Lisa L. Leibow and Marla Deschenes

Ruthie’s Town

by Marla Deschenes


RUTHIE’S TOWN – a story excerpt

by Lisa L. Leibow


It’s an industrial city, centrally located – an hour from everywhere. On Main Street, a railroad
bridge spanned a steep incline heading north.  At least once a week,
a semi misjudged the clearance and jammed underneath it. Traffic
would back up beyond the Searstown Mall as far as St. Leo’s, while
everyone waited for the driver to let enough air out of his tires to
escape the clutches of the trestle. Once loose, the trucker would
re-inflate all eighteen wheels and carry on.

The trucker could have been headed to Pete’s Coffee Shop, where thick-necked guys with rolled-up sleeves,
sat at the counter.
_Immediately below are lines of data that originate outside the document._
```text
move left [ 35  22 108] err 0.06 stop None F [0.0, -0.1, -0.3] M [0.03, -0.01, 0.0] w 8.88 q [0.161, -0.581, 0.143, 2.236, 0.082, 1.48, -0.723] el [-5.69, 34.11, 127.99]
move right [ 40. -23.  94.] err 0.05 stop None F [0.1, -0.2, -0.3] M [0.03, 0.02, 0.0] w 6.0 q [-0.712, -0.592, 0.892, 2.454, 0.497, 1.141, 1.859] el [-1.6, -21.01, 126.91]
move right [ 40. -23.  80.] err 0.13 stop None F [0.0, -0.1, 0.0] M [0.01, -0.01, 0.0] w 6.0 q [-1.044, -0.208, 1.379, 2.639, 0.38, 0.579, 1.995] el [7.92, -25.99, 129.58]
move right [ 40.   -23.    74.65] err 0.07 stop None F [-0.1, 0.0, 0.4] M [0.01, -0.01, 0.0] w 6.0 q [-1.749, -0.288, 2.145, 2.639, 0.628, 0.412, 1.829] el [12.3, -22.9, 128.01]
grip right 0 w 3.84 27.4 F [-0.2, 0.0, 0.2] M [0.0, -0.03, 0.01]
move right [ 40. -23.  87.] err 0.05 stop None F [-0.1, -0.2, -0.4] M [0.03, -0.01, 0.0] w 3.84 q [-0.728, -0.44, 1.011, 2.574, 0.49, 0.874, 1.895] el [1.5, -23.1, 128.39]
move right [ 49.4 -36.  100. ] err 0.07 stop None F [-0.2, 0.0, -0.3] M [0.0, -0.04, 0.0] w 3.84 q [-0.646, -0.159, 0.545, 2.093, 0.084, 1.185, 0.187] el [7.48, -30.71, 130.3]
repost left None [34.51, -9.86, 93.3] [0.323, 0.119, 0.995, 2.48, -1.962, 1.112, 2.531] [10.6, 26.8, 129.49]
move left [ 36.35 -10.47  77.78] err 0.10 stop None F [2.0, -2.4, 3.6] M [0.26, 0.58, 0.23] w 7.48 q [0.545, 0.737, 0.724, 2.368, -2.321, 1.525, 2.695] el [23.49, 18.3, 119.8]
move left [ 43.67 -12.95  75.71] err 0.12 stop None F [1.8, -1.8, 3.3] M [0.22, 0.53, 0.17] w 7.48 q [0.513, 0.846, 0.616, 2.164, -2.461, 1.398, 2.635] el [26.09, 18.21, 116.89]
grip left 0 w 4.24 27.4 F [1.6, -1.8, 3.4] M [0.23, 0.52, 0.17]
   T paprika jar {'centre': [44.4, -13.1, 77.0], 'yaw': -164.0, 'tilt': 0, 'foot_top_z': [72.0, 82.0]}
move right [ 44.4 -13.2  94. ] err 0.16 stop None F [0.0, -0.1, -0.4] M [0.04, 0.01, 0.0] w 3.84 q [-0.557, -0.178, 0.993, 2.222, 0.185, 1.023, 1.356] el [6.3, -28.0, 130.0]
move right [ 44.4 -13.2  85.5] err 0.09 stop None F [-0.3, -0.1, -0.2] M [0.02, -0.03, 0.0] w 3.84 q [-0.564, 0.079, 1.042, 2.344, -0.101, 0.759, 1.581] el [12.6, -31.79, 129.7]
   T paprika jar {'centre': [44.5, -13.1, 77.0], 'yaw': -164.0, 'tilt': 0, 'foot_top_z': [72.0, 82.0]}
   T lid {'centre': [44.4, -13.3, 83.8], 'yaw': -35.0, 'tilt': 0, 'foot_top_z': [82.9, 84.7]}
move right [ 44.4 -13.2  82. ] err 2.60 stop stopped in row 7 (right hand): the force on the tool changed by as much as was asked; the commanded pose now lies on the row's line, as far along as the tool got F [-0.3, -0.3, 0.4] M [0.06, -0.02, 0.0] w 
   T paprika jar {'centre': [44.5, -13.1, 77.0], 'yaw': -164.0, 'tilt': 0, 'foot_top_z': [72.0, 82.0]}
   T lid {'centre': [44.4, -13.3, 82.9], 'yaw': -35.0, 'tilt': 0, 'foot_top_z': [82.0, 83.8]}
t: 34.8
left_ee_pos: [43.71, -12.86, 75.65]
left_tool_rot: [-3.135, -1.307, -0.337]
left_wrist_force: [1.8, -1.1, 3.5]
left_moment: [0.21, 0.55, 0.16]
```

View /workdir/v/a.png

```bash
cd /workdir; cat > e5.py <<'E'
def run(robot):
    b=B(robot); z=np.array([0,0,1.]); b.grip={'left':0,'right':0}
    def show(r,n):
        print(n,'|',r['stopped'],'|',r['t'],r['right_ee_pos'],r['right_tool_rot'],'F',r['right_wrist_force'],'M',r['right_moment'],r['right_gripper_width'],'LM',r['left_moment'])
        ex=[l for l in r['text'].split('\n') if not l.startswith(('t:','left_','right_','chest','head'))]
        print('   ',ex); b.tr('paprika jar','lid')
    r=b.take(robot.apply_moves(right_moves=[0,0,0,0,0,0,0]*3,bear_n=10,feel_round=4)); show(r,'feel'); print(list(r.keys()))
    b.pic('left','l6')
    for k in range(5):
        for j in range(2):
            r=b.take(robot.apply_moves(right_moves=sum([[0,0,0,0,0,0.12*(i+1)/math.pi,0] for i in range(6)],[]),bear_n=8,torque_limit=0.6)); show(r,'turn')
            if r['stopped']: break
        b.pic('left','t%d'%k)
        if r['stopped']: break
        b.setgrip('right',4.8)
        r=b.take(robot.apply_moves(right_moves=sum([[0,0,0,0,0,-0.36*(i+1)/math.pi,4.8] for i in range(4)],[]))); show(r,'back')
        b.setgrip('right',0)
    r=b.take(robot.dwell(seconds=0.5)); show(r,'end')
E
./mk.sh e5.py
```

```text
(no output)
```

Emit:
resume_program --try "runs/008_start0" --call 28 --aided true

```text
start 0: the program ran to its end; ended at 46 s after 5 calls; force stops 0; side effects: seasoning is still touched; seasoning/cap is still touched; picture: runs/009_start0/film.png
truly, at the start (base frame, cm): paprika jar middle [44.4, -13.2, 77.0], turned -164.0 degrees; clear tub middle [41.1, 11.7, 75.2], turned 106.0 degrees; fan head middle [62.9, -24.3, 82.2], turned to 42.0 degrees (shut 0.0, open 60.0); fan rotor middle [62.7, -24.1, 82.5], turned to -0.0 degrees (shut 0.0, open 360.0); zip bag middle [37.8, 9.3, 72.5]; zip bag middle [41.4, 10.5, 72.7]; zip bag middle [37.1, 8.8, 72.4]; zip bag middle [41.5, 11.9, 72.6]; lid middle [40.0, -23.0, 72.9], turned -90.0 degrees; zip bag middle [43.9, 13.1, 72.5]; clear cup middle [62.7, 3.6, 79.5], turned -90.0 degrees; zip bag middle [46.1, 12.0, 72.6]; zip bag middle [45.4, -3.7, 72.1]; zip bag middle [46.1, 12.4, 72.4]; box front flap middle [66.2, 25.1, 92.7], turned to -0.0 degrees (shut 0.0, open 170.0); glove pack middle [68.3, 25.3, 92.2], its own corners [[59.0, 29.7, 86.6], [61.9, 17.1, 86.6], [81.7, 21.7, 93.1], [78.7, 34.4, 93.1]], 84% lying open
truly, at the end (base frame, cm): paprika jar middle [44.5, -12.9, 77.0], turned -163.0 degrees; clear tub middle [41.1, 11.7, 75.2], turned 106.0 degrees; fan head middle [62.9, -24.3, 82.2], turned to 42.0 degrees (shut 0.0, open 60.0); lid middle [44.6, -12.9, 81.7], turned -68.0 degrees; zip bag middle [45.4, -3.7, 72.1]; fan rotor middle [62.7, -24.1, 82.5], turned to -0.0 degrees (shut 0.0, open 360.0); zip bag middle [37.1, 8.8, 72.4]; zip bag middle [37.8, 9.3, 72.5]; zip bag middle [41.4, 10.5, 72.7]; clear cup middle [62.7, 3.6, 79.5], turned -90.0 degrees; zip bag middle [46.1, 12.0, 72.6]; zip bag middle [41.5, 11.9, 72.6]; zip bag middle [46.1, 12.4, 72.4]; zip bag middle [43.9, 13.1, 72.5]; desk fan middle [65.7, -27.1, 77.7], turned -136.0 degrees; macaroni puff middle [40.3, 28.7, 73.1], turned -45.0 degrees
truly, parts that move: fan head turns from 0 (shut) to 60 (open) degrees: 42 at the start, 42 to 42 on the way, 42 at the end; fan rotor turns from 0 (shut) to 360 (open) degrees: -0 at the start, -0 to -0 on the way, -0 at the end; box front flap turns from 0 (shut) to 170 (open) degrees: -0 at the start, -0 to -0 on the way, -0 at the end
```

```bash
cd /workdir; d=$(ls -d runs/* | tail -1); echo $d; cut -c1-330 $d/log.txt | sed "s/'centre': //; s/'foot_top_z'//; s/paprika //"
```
They worked at Foster Grant making sunglasses,
Alpha Rho making plastic boxes of all colors and sizes, and Union
Products making pink flamingos. They sat at the counter and
complained about the Bruins in winter and the Red Sox in summer. The
trucker also could have been headed to Whalom Park, home of the Flyer
Comet, where teenaged townies had a whale of a time. They would cling
to their dates and scream, while rattling down the wooden roller
coaster, or sit on the hoods of their parents’ station wagons at
the edge of the lake, passing around joints.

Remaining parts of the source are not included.